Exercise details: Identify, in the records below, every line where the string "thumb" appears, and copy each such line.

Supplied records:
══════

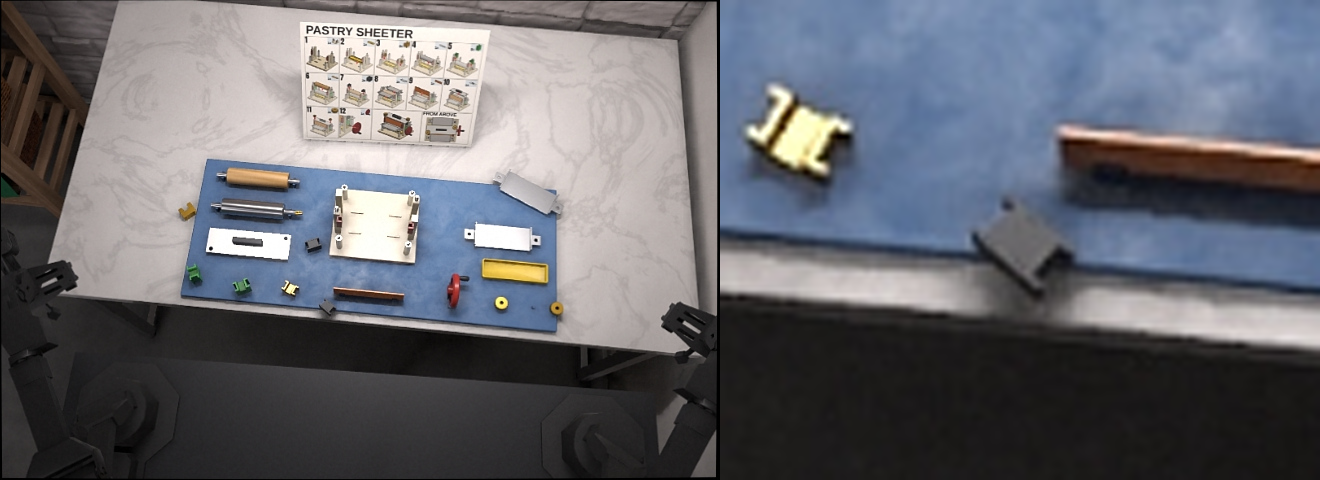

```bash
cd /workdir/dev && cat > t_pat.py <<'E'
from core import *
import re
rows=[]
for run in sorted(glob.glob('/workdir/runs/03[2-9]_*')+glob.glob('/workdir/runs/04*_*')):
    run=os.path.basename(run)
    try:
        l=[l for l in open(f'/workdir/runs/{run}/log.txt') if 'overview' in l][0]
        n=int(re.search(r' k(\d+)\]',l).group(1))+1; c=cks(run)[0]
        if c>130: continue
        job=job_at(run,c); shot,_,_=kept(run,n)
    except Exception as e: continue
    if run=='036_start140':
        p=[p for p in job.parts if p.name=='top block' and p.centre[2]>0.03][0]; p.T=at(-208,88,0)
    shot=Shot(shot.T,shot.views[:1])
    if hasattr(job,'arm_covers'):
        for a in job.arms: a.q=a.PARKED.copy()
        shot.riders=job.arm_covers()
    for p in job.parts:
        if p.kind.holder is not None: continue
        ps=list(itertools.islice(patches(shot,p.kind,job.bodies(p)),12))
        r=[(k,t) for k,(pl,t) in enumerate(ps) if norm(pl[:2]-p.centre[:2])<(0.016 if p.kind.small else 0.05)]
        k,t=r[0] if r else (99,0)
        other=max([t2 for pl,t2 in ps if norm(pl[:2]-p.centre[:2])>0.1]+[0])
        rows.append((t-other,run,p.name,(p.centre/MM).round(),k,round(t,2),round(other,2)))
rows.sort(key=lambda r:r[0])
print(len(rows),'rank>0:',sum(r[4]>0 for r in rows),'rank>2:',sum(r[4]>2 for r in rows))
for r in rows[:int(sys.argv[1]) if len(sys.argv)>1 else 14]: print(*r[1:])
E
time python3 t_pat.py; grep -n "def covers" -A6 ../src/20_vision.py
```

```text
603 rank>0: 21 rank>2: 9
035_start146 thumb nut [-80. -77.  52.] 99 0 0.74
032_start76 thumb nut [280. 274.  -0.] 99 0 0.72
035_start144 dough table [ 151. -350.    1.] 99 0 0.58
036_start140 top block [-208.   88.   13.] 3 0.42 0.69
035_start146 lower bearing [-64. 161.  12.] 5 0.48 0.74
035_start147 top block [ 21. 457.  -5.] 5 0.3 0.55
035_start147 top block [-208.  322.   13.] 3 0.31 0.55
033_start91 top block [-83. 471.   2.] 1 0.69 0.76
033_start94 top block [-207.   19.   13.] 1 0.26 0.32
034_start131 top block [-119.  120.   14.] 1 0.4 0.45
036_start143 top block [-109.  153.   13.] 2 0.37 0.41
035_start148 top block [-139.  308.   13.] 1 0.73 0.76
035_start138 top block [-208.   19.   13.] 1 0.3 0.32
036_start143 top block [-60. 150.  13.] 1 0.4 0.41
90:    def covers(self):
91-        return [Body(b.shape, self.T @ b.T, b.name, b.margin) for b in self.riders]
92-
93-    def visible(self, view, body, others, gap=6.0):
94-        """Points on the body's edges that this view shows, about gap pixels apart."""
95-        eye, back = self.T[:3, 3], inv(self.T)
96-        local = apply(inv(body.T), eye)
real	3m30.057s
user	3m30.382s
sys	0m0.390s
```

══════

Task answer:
035_start146 thumb nut [-80. -77.  52.] 99 0 0.74
032_start76 thumb nut [280. 274.  -0.] 99 0 0.72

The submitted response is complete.